Выбрать главу

— Это вам, Сергей Михайлович, — протянул Степняку листок. — На память.

— Поглядите-ка! Да вы, Бернард, настоящий художник! — восторженно проговорил Сергей Михайлович. — Вот чего не знал... Спасибо.

— Да, основные черты схвачены точно, — сказала Лилли, взглянув на рисунок.

— Мистер Шоу, — обратился Волховский, — может, вы возьметесь оформлять наш журнал?

— Уже и заказы посыпались, — смеялся Шоу. — Дайте возможность сперва зацепиться за что-либо одно.

— Жаль. Художник нам сейчас очень нужен. А ваше имя украсило бы издание, — серьезно проговорил Волховский.

— Моим именем, дорогой Феликс, скоро начнут детей пугать, — ответил ему в том же тоне Бернард.

— Это почему же?

— Такова судьба всех театральных критиков, — развел руками Шоу. — Артист играет на сцене, а наш брат — на бумаге. Чем виртуознее игра, тем заметнее, занятнее для публики. И так — к клоунаде.

— Это вы уже преувеличиваете, мистер Шоу, — отозвался Уэллс.

— Возможно, Герберт, вполне возможно. Но иначе, пожалуй, ты бы и не обратил на меня внимания.

Вестолл и Степняк отошли в сторонку. Полгода и даже более они не виделись — Вильям снова побывал в Швейцарии, привез некоторые вести.

— Плеханову, видимо, придется оставить Женеву, — рассказывал он. — Швейцарское правительство все же поддалось давлению русских властей, недовольных деятельностью группы «Освобождение труда».

— Этого следовало ожидать, — сказал Степняк. — Надо будет подготовить для них место здесь. Хорошее дело начали они этим журналом.

— А знаете ли, мистер Степняк, — продолжал Вестолл, — ваше влияние оказалось благотворным. Я все более обращаюсь к русской литературе. Она кажется мне сейчас самой правдивой. Недавно читал Короленко — вашего земляка из Малороссии. Какая глубина!.. Я захватил с собою один из его рассказов — «Слепой музыкант». Сильная вещь! Чрезвычайно сильная! Так может писать только большой художник.

— Принесите, пожалуйста, я хочу прочесть, — попросил Сергей Михайлович. — Мне ничего из его рассказов не попадалось.

— Непременно принесу. И буду просить у вас помощи в переводе. Такие произведения должны быть известны повсюду.

— С огромной радостью, дорогой друг, — ответил Степняк. — Мы здесь создадим целый переводческий цех. Вы, Лилли, господин Эвелинг с женой... В первую очередь пустим Щедрина и Гаршина. И Успенского... Лилли даже Шевченко хочет представить английской публике...
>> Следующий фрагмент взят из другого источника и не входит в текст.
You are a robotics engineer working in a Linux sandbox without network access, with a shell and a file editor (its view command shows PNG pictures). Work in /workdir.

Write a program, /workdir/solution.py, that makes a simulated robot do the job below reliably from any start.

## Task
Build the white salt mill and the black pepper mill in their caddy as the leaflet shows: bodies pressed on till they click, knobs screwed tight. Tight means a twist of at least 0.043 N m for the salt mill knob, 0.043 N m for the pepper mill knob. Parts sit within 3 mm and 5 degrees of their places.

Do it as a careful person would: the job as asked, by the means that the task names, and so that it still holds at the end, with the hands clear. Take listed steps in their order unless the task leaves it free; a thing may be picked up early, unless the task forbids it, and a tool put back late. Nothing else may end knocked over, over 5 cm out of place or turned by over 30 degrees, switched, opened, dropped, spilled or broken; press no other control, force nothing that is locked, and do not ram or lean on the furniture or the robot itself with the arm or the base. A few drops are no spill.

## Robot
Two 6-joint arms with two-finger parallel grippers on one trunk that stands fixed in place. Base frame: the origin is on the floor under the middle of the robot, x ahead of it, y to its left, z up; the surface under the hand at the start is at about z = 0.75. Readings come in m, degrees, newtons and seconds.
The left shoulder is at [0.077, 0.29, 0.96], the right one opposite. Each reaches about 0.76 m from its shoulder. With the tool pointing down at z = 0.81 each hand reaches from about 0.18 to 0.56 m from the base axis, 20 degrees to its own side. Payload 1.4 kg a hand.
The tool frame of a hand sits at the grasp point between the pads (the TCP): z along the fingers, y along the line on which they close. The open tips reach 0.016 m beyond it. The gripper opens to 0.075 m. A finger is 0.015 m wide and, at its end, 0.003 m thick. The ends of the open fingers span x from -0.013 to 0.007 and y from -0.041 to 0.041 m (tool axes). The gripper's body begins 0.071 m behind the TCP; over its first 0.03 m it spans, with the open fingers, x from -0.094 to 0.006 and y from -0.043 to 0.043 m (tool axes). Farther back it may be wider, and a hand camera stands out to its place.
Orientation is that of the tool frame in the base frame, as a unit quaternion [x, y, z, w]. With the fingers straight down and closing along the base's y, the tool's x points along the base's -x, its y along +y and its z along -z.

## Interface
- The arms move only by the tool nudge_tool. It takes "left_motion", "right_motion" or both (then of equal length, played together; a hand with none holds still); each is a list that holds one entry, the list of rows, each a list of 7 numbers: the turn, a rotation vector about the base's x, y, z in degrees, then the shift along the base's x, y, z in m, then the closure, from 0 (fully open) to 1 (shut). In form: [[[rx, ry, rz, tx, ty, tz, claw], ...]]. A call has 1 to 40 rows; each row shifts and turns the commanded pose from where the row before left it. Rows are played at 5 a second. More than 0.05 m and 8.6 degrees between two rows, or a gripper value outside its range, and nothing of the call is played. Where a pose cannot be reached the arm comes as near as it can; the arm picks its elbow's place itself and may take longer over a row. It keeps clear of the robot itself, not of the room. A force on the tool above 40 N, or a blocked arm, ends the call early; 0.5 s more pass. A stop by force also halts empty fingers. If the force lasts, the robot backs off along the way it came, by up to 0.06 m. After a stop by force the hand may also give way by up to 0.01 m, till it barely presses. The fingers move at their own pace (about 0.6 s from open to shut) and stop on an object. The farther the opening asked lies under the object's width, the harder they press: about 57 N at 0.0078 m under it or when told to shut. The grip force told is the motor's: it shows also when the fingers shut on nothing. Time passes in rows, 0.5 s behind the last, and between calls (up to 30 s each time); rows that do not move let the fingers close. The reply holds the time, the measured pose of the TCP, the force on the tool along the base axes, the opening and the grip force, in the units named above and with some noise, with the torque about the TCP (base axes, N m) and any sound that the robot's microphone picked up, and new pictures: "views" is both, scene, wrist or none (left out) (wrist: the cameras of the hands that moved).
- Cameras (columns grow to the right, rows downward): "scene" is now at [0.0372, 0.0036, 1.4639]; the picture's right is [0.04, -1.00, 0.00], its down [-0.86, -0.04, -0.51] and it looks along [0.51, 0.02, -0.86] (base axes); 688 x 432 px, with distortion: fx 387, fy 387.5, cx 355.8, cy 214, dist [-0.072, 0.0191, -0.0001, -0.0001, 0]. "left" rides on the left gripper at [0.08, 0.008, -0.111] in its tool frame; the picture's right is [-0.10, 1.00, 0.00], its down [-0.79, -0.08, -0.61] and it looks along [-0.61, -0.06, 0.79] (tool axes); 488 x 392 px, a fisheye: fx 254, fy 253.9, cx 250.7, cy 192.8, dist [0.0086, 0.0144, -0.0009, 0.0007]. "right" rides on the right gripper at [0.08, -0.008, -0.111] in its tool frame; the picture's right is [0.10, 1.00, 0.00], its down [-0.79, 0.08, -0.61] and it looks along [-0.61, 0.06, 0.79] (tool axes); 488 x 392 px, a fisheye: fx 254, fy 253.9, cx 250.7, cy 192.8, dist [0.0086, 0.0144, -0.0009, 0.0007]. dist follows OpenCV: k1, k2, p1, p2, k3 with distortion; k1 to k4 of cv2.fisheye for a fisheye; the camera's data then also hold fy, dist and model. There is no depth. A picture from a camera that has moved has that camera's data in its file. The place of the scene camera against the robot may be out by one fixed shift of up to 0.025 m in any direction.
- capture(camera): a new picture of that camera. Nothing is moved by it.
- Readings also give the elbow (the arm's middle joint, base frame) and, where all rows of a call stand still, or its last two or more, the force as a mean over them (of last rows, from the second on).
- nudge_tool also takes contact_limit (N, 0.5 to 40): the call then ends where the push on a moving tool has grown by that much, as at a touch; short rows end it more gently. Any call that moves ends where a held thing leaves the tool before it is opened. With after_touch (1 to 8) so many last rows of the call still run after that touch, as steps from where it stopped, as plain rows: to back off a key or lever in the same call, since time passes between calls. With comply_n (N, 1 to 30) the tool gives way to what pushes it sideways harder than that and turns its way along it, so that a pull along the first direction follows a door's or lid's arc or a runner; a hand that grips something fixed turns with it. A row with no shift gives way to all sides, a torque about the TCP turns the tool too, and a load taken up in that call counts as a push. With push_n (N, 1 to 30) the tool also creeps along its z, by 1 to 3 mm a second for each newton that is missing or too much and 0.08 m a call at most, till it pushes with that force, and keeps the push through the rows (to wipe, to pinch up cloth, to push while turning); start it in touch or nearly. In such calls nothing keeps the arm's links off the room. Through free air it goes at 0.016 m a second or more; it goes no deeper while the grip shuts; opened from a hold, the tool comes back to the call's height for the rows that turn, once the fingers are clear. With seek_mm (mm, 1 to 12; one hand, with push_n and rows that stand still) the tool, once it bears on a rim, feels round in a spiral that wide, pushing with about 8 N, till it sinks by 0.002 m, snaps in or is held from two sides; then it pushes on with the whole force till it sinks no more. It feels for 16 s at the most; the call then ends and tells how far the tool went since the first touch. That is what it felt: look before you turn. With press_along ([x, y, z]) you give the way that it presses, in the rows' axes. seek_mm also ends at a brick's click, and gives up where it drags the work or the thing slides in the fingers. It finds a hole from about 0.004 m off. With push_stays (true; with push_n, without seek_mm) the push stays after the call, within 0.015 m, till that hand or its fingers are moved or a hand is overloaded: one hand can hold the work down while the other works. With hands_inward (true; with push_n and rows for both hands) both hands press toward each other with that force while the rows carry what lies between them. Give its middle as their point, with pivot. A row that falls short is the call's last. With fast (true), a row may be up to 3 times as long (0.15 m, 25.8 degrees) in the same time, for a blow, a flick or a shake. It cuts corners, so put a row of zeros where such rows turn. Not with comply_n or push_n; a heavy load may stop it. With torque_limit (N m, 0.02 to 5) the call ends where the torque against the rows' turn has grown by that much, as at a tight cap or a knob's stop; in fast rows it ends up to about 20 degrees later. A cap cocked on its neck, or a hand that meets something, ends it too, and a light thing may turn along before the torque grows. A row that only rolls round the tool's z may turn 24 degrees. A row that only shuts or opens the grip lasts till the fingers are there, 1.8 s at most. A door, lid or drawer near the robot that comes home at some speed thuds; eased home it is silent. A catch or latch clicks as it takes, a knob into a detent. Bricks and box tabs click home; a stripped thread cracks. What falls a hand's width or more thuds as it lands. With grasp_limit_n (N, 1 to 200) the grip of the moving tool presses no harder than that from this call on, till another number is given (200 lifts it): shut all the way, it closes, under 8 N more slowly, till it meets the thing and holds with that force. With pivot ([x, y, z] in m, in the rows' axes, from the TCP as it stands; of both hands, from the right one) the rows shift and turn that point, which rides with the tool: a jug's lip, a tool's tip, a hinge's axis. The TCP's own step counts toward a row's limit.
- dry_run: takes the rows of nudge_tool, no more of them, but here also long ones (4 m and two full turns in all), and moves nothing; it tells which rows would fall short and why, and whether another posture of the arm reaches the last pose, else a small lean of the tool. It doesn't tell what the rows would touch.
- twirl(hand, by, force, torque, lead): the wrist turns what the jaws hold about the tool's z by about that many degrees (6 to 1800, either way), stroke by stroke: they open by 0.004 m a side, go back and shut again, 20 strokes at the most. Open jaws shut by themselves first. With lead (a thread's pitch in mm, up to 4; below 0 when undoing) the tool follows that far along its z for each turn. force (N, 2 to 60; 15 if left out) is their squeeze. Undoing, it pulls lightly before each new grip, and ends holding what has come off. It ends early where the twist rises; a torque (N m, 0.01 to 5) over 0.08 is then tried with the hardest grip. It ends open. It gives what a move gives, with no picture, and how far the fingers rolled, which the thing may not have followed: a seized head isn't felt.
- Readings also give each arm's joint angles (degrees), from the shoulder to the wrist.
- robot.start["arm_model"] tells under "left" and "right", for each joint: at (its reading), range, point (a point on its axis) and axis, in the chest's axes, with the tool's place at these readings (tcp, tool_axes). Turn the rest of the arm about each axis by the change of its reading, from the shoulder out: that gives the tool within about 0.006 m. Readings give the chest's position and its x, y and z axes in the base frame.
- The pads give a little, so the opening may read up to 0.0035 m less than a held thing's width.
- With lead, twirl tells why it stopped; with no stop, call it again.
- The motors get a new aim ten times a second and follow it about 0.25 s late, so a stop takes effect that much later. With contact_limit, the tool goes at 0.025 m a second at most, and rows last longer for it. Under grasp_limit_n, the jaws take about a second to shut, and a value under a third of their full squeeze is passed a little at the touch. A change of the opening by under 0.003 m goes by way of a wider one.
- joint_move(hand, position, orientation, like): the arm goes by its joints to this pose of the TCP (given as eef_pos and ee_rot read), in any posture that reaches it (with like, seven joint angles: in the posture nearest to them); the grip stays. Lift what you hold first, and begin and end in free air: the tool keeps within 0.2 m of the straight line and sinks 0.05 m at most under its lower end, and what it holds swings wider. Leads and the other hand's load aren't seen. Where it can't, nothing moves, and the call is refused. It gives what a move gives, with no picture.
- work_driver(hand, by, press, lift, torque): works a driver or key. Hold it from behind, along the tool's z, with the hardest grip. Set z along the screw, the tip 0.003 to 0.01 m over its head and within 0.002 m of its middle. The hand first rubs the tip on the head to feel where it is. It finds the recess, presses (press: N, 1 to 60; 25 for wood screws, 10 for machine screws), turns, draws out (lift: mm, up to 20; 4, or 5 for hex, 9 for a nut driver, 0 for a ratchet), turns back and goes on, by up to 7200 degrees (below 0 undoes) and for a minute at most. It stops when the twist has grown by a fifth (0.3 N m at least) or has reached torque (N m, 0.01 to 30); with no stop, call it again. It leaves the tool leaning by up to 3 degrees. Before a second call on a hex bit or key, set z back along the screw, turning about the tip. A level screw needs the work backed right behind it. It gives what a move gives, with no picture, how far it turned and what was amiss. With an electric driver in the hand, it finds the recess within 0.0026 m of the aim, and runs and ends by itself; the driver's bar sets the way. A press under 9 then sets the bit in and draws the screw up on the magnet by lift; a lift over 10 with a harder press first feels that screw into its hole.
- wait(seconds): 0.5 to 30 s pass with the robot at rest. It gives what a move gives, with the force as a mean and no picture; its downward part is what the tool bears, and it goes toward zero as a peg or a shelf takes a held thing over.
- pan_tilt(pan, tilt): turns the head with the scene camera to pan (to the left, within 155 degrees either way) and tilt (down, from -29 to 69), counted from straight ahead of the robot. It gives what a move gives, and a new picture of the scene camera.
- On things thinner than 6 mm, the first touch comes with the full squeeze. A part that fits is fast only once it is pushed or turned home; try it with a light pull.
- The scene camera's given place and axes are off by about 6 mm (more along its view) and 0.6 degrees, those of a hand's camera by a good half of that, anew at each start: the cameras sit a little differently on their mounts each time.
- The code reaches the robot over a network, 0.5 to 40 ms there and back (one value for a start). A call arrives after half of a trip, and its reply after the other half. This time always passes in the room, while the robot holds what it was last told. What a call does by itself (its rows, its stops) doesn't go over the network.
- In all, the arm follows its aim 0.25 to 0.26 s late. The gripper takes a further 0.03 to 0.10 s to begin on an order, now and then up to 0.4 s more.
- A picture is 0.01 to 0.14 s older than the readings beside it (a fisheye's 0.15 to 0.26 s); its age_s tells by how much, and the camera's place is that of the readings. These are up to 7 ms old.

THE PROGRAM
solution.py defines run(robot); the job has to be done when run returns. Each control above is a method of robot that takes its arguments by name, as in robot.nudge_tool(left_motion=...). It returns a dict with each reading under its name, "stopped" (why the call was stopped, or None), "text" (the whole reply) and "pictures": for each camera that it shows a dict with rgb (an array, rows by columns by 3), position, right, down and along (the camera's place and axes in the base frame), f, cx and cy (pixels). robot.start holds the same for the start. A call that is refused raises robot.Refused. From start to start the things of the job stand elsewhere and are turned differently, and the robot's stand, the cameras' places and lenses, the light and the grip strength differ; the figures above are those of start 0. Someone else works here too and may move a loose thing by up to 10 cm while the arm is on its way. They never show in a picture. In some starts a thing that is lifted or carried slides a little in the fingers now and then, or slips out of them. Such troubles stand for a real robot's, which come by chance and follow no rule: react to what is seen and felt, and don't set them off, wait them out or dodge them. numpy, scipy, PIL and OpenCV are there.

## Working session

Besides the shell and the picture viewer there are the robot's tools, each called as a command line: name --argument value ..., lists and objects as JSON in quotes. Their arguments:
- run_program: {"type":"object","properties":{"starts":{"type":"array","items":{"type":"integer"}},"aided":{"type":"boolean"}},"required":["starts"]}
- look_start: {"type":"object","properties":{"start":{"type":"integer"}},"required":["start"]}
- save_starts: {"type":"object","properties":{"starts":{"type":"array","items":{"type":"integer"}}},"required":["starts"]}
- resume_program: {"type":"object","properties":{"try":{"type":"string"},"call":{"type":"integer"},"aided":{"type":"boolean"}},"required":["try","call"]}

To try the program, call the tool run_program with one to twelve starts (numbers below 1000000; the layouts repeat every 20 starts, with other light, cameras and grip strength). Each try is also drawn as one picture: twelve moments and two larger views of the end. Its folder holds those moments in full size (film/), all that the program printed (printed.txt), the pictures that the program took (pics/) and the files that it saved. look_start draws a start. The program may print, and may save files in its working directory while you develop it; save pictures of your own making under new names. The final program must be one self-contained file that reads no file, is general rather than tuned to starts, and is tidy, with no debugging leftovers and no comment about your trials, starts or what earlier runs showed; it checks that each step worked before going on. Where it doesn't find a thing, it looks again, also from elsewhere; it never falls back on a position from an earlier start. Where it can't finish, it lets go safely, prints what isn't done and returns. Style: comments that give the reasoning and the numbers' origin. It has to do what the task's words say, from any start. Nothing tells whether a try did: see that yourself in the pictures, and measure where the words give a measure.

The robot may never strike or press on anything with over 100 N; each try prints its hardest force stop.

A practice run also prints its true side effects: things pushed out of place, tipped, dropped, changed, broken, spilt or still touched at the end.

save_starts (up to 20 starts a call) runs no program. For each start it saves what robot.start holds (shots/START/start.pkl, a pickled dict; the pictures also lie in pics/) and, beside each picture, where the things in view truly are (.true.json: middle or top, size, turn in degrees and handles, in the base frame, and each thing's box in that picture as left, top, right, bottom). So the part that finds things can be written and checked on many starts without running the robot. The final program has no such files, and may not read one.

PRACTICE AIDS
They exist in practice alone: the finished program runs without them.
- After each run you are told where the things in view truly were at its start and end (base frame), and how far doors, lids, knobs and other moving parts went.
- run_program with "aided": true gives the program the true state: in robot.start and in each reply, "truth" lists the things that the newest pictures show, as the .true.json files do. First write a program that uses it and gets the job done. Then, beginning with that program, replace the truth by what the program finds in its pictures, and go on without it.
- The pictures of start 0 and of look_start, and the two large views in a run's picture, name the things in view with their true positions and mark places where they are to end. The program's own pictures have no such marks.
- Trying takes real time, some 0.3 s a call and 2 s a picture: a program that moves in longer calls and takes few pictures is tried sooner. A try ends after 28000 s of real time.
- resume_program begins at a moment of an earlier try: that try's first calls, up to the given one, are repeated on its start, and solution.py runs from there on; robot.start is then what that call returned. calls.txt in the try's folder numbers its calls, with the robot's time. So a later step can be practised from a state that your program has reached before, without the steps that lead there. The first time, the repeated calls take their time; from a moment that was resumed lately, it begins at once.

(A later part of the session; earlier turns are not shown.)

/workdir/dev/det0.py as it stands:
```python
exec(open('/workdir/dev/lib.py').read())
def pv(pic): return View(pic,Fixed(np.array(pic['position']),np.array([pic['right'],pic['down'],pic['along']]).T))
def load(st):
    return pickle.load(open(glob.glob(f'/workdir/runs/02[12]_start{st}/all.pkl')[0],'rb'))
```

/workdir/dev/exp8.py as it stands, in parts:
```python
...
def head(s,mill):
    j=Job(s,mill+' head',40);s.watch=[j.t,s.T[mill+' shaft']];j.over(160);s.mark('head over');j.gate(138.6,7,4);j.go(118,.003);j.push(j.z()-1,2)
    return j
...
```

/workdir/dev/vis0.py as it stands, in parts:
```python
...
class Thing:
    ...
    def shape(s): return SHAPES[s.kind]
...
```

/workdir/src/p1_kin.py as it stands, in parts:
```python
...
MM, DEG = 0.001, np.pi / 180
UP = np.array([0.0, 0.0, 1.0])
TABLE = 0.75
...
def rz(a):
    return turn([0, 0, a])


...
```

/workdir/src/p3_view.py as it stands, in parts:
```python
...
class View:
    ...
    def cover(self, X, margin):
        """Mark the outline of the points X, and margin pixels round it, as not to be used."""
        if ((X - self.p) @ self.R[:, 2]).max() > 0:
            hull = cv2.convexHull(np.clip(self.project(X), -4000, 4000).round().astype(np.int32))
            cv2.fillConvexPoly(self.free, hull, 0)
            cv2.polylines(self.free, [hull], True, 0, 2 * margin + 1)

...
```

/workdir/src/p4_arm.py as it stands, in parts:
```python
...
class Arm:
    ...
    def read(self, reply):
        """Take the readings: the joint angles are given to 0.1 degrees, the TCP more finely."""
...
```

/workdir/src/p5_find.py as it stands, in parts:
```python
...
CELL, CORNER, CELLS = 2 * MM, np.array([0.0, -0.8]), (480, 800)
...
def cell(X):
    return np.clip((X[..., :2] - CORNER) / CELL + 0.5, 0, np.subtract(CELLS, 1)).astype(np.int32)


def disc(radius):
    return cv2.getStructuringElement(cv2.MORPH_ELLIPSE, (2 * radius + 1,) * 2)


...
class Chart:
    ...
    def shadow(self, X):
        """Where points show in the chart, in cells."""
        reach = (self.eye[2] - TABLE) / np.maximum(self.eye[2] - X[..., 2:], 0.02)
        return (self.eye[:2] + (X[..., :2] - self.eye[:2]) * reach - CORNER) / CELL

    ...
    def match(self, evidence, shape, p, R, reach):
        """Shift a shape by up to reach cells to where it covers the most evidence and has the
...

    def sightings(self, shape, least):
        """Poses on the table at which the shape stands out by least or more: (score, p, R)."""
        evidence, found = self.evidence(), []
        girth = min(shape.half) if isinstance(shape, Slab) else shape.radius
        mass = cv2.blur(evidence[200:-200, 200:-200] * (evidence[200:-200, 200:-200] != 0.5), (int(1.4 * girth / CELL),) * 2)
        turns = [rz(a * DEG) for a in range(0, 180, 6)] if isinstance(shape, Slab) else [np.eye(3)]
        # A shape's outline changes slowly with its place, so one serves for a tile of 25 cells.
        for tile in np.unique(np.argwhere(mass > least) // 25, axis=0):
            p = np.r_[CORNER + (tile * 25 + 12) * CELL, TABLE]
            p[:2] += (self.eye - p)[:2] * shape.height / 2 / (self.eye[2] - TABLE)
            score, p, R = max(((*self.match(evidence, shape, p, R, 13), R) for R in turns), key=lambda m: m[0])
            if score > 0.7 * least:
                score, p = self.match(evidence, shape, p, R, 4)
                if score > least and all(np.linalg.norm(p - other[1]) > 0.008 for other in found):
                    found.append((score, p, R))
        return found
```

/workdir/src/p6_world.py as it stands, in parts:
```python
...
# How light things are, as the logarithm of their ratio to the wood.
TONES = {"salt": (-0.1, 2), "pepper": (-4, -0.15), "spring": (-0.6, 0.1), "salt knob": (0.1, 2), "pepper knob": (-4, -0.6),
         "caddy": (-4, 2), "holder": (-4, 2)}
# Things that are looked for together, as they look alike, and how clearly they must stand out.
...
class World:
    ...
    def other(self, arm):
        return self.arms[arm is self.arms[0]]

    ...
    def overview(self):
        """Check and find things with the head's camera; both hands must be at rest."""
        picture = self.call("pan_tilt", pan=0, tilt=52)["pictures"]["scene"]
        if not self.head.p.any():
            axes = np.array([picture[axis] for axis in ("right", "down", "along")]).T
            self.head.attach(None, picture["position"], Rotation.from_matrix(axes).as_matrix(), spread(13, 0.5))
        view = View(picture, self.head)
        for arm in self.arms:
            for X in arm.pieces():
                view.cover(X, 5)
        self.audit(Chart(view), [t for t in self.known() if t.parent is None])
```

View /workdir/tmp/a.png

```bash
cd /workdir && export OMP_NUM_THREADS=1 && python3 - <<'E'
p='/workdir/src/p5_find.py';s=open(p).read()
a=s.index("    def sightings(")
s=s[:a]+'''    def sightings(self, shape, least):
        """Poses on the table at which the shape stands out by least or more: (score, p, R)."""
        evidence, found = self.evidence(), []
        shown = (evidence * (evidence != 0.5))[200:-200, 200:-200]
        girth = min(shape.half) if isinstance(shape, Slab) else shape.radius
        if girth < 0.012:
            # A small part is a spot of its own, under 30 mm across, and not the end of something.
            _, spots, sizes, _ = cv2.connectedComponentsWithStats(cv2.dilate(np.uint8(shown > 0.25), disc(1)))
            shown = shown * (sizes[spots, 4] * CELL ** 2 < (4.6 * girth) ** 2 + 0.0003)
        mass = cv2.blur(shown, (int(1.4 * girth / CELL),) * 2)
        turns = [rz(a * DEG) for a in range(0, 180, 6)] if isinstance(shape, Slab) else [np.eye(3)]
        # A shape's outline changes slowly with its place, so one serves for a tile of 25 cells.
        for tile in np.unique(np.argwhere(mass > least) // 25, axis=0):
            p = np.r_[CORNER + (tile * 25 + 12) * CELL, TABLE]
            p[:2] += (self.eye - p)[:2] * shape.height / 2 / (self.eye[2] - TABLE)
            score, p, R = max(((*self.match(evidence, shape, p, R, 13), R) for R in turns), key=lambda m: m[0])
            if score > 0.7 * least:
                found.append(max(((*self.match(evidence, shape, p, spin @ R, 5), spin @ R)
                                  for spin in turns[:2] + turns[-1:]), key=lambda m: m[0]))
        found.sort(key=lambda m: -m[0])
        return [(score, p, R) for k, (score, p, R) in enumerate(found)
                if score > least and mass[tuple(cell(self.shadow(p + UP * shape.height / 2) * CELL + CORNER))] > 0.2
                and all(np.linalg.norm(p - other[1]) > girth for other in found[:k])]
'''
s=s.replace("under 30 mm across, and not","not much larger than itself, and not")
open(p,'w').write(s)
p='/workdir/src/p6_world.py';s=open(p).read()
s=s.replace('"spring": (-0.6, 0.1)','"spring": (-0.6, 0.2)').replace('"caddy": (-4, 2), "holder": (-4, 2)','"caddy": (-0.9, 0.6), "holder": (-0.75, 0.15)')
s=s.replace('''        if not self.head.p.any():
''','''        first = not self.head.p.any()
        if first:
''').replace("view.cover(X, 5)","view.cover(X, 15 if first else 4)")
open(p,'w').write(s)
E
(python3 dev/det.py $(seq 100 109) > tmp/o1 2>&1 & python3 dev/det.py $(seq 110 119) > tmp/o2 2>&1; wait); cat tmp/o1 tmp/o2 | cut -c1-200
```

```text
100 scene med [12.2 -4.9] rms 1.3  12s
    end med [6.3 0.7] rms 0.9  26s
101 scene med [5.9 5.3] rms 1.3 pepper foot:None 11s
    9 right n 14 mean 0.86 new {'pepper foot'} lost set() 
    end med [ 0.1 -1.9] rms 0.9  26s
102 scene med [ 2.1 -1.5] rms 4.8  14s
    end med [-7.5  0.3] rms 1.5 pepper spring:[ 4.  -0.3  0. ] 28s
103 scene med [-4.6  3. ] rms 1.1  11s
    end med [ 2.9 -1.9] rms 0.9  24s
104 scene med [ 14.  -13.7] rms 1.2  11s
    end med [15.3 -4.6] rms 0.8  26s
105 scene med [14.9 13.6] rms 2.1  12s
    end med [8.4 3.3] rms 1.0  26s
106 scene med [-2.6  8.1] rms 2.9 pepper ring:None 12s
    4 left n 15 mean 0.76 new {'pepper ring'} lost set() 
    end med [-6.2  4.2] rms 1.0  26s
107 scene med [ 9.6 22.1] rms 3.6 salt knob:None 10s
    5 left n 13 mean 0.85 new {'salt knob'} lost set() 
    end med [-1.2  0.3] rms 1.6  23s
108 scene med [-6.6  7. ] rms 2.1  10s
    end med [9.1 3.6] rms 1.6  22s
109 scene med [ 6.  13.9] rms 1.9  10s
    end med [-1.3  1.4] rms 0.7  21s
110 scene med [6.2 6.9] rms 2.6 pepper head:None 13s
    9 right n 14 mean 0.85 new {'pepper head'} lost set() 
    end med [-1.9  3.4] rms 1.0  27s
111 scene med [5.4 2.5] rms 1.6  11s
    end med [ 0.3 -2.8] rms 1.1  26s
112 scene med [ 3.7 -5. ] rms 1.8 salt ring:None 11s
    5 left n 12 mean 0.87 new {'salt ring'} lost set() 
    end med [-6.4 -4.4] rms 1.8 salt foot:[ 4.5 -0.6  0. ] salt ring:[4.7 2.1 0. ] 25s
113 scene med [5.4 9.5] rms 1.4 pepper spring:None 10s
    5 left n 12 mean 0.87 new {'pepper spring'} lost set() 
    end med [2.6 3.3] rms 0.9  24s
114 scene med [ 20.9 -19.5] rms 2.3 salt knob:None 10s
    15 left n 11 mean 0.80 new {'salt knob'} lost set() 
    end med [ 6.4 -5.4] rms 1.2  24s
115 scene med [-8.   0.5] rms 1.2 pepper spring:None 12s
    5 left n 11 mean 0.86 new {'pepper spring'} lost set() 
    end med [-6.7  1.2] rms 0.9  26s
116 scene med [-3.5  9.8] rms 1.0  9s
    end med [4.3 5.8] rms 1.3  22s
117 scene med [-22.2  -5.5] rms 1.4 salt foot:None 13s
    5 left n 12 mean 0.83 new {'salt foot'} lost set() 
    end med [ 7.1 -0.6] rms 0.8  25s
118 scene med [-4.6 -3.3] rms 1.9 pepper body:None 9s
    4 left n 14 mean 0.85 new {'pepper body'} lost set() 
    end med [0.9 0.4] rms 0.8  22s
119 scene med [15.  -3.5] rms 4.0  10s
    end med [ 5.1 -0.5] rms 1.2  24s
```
— Рассчитывайте на мою полную поддержку, — сказал Вестолл.

Марк Твен (Сэмюэль Клеменс) — Степняку (в ответ на просьбу написать что-либо для журнала):

«Я весь с вами, «Фри Рашен», — об этом нечего и говорить. Но вы должны набраться терпения с таким медлительным и тяжелым на подъем человеком, как я. Могут пройти месяцы, прежде чем мне удастся написать для вас статью, но будьте уверены, я не выкину это дело из головы и из сердца ни на минуту.

Искренне ваш С.‑Л. Клеменс».

Джордж Кеннан писал, что в Америке ждут его, Степняка, и просил не откладывать поездки. Вместе с тем он извещал: к ним прибыл Шишко, которому удалось бежать из Сибири, и вскоре, точнее, в первых числах октября, он прибудет в Лондон.

— Вот, — радовался известию Степняк, — еще один гвардеец! Если так пойдет, то вскоре соберемся здесь большой компанией.

— Было бы прекрасно! — откликался Волховский.

— Кроме журнала организуем еще фонд вольной прессы, наладим пересылку литературы. Развернем дело так, что власти в Петербурге волосы на себе будут рвать. Я давно мечтаю возродить дело Герцена.

— Тебе есть чем гордиться. Твои книги, статьи привлекли столько сторонников, что никакими другими методами их не собрал бы.

— Но этого мало, Феликс, мы должны донести свою мысль, свою идею до каждого человека. Меня сейчас волнует Америка. Сумеют ли там наладить выпуск газеты?

— Там Кеннан, Гольденберг — люди опытные, — успокаивал его Волховский.

— На них и надежда. Надо скорее туда ехать. На месте виднее.

...Погода в начале октября, когда должен был приехать Шишко, оказалась удивительно хорошей. В скверах доцветали поздние цветы, деревья покрылись багрянцем, по вечерам на улицах по-прежнему толпился люд. Лишь Темза, особенно утренней порой, подолгу клубилась туманами, сверкала неприветливой, холодной зыбью.